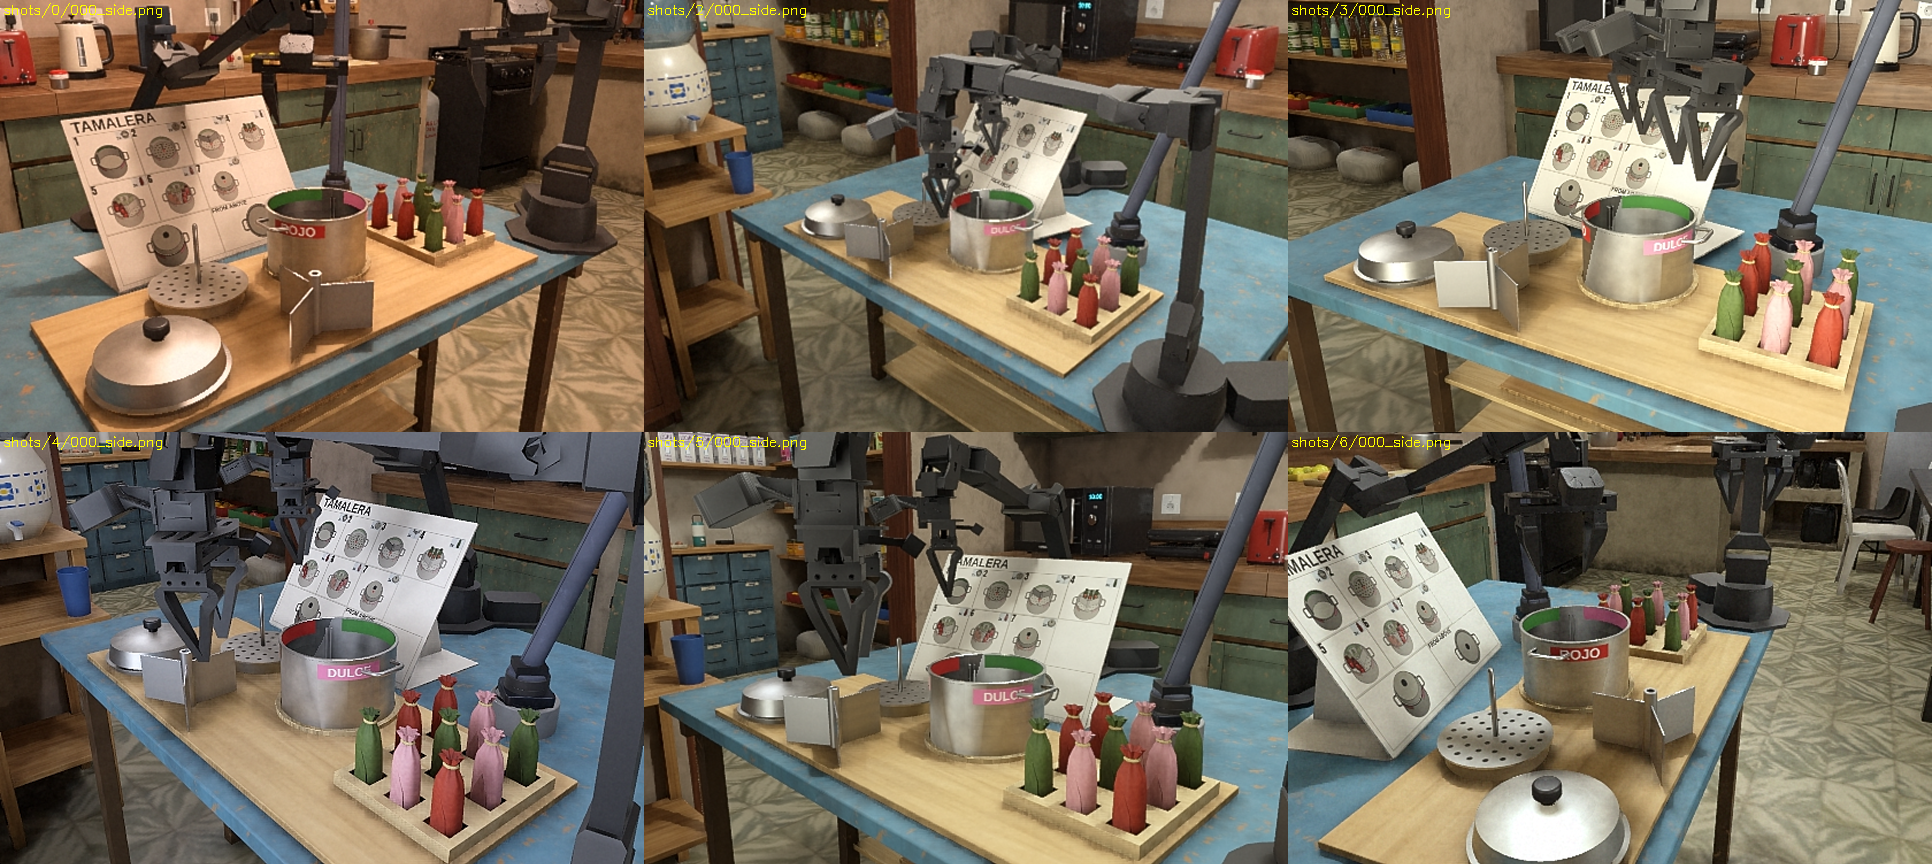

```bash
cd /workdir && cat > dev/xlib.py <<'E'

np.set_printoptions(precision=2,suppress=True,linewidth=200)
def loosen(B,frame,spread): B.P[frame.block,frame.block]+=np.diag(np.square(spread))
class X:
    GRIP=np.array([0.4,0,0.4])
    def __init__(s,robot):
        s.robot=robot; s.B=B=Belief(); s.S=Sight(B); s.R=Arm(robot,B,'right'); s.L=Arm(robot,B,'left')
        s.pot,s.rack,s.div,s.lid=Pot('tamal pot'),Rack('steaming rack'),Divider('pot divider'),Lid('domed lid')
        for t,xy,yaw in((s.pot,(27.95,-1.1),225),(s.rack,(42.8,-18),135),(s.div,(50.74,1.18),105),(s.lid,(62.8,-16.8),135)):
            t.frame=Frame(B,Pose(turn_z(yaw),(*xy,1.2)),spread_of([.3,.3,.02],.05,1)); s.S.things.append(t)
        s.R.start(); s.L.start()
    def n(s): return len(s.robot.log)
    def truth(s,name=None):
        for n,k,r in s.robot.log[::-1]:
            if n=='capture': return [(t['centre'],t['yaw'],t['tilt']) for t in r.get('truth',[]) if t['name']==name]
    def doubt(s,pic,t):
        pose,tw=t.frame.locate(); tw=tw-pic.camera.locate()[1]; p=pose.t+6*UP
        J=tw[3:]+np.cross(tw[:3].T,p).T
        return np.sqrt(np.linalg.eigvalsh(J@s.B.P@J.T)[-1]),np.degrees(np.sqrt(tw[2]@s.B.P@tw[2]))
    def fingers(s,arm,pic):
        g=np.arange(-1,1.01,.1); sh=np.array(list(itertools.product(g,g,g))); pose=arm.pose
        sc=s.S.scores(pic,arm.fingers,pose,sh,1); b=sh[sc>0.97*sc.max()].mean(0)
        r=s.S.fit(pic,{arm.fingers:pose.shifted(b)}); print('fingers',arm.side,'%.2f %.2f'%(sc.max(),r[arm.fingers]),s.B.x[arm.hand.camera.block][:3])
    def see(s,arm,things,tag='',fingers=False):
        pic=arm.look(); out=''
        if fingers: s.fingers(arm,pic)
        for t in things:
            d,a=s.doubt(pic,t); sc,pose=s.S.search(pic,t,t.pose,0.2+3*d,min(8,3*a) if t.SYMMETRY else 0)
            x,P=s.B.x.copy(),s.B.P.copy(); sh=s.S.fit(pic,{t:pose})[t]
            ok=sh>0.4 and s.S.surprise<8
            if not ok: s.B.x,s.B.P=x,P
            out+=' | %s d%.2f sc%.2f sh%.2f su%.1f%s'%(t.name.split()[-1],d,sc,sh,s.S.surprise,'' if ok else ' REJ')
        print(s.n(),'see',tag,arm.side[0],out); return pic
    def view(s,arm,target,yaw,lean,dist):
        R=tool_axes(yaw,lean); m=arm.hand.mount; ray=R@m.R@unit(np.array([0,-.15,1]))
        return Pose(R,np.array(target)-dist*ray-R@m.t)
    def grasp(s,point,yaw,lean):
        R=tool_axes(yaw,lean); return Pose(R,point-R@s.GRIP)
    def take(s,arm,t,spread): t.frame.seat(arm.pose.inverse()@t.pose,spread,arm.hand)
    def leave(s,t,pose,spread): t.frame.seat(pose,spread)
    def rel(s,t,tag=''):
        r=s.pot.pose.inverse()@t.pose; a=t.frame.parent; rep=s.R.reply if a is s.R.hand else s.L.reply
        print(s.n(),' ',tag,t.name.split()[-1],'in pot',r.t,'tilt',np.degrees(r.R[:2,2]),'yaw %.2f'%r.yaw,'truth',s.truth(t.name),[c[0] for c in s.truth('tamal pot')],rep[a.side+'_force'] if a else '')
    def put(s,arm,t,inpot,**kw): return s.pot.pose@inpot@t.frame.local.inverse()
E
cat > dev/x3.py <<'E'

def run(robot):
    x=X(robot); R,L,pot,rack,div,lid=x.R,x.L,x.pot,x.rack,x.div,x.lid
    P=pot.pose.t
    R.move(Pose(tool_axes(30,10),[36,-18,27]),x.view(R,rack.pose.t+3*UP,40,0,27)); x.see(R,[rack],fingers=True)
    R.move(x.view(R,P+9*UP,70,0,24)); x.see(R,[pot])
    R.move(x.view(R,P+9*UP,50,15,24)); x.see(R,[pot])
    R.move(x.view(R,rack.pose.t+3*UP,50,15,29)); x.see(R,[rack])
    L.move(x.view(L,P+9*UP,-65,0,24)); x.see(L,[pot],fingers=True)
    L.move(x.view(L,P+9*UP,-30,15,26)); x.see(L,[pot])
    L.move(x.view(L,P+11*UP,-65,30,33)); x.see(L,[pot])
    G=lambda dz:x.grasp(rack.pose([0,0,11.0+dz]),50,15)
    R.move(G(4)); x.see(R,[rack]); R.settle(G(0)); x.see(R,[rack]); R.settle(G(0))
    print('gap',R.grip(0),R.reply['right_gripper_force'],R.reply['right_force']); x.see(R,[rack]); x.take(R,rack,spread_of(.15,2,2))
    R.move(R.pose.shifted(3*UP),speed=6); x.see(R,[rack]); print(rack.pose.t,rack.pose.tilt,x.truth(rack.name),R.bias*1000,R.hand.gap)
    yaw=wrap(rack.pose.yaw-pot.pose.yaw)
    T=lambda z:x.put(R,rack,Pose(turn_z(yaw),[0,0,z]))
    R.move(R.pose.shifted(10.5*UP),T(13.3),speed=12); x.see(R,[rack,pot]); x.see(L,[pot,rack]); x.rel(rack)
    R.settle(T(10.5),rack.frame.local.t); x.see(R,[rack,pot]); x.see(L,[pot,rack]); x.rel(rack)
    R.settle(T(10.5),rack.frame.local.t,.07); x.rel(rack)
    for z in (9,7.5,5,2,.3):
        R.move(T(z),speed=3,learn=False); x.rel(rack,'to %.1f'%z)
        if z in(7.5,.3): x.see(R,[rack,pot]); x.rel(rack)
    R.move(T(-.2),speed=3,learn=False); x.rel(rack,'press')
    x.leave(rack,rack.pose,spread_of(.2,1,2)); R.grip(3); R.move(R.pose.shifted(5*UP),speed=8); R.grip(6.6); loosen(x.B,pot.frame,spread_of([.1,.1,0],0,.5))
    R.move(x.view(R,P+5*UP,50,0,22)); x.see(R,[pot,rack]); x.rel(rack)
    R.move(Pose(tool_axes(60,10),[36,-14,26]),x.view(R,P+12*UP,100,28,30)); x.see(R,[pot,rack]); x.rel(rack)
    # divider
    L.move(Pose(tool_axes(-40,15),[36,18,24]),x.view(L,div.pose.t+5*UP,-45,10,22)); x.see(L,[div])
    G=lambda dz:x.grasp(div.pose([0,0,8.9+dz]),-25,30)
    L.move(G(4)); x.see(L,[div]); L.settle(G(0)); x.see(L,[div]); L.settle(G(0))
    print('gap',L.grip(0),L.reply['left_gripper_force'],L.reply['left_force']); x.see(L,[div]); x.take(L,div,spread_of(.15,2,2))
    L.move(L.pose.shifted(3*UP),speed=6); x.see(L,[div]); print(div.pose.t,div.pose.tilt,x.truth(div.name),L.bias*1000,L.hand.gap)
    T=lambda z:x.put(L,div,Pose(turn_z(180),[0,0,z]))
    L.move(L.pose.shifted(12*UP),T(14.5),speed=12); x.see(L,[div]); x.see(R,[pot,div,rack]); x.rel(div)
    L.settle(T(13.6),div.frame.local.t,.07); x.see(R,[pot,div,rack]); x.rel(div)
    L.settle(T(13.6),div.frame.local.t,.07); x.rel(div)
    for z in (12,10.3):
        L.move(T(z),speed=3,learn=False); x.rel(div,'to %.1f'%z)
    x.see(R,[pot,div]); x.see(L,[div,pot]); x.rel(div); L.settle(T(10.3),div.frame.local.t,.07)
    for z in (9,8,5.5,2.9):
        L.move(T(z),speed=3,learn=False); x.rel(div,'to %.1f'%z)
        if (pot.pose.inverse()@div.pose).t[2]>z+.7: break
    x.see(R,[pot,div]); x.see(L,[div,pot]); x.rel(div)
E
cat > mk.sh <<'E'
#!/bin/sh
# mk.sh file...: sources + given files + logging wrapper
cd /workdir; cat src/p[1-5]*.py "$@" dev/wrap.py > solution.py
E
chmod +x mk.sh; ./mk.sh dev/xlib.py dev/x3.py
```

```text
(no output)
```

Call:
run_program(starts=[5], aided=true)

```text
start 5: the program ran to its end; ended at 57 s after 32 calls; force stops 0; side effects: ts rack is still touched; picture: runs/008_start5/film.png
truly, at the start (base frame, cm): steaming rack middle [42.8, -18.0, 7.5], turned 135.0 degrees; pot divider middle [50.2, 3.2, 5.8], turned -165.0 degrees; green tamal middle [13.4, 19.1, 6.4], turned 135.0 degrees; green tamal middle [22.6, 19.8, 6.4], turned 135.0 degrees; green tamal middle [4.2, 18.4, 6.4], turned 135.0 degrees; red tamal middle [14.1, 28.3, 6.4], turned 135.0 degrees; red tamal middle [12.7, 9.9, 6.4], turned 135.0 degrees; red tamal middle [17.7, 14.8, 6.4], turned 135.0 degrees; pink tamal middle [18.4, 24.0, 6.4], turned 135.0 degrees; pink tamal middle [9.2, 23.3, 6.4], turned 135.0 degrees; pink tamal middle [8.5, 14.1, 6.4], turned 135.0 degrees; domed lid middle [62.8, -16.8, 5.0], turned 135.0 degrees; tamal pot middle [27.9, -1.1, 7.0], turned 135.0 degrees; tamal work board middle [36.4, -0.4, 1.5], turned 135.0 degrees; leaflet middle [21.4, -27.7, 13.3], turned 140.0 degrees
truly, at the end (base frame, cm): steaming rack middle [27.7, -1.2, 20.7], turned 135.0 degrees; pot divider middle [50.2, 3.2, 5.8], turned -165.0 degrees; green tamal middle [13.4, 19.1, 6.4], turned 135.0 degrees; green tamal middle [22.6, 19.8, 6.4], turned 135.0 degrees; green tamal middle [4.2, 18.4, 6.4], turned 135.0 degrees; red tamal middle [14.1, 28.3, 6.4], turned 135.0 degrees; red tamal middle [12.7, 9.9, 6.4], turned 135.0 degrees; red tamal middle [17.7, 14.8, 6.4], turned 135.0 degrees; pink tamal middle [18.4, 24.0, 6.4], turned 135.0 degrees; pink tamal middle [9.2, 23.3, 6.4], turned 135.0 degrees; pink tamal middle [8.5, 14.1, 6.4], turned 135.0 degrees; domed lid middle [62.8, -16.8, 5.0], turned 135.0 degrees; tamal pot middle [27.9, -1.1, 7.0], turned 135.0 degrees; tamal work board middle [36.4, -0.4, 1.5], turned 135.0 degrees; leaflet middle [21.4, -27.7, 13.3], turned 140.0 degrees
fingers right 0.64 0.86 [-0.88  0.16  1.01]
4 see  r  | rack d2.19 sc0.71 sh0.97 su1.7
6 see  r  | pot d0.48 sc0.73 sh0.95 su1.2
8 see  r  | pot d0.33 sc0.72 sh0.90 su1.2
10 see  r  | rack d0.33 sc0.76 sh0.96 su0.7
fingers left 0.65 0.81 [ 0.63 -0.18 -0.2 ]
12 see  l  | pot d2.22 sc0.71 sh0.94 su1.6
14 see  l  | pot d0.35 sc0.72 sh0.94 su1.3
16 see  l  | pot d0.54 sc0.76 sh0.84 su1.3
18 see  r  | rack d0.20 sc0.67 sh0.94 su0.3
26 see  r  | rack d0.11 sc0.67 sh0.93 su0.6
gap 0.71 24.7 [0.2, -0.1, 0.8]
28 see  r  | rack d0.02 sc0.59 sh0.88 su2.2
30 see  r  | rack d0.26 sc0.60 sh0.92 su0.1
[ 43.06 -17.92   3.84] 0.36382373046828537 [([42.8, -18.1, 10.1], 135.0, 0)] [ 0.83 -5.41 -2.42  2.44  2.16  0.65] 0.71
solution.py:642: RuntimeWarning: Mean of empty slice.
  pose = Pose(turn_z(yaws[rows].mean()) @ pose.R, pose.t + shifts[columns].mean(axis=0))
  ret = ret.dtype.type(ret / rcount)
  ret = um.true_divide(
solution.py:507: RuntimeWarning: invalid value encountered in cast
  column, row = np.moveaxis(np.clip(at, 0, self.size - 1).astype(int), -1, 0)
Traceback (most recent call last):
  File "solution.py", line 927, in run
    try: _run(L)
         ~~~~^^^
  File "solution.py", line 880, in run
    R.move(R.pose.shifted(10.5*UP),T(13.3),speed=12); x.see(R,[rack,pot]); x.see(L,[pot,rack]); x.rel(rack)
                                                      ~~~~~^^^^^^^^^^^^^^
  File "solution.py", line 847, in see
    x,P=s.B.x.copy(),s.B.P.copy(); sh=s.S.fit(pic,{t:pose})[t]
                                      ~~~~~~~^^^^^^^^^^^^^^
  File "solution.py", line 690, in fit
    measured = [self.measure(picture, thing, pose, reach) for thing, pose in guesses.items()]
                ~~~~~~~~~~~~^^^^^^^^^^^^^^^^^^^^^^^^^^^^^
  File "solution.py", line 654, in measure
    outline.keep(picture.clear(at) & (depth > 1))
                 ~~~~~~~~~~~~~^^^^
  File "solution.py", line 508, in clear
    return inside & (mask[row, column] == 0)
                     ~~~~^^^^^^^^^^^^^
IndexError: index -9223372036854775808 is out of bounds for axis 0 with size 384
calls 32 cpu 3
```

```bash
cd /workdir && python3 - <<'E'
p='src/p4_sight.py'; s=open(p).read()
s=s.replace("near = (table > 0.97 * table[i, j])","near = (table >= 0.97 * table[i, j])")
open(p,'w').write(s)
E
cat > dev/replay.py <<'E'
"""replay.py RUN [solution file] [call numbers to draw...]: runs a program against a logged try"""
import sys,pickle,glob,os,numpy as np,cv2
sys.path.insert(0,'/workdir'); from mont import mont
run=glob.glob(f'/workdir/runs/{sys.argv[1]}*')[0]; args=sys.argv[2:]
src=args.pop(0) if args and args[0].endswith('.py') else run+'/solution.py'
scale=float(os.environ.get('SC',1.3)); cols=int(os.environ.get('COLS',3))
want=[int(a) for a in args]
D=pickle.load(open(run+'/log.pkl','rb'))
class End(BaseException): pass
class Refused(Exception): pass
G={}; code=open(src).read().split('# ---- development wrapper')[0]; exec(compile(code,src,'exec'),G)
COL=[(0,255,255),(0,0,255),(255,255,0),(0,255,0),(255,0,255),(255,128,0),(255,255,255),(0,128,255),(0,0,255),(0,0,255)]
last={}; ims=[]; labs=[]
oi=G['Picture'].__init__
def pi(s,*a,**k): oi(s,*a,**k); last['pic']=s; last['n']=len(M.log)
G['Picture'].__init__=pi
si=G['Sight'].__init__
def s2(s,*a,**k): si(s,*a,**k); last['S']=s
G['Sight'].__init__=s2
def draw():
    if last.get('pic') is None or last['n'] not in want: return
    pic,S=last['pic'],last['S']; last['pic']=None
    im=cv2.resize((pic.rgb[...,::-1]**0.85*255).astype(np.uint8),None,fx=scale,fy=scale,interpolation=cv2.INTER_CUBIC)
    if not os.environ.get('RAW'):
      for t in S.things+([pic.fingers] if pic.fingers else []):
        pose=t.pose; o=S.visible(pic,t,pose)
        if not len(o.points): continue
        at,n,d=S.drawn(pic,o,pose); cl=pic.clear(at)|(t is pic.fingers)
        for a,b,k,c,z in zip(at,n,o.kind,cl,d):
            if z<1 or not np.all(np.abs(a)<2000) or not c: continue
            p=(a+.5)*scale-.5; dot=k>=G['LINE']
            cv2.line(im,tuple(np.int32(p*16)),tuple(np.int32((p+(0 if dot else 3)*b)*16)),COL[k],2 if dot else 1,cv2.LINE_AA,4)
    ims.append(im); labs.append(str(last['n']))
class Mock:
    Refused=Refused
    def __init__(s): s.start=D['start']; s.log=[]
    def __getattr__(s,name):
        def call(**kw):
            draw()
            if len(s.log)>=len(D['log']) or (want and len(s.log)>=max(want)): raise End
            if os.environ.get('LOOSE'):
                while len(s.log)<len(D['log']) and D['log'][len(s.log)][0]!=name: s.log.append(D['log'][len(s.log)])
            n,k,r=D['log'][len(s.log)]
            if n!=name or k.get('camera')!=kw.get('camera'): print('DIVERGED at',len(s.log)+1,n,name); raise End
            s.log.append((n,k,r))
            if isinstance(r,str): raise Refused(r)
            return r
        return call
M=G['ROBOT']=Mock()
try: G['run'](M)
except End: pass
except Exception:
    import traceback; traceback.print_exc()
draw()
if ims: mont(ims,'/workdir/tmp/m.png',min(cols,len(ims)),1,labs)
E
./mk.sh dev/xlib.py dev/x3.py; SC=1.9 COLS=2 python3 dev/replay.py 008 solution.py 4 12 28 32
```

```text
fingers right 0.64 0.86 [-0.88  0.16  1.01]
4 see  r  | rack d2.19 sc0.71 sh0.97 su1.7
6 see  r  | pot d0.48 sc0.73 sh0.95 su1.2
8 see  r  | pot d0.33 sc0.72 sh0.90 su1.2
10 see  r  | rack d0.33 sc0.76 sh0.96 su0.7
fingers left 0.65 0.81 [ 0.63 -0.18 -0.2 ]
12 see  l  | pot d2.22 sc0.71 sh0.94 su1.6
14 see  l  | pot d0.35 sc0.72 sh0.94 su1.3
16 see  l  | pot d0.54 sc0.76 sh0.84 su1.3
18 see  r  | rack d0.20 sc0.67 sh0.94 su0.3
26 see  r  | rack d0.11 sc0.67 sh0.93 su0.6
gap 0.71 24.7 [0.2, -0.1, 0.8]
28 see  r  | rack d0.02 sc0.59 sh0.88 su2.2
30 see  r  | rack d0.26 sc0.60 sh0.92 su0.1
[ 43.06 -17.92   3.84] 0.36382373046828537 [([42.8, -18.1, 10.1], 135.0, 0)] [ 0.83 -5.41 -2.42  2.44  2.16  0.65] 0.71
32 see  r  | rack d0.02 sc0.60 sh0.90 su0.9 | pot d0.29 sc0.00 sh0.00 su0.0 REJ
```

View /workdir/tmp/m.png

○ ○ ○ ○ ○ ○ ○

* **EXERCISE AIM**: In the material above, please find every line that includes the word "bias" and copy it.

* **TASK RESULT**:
    R.move(R.pose.shifted(3*UP),speed=6); x.see(R,[rack]); print(rack.pose.t,rack.pose.tilt,x.truth(rack.name),R.bias*1000,R.hand.gap)
    L.move(L.pose.shifted(3*UP),speed=6); x.see(L,[div]); print(div.pose.t,div.pose.tilt,x.truth(div.name),L.bias*1000,L.hand.gap)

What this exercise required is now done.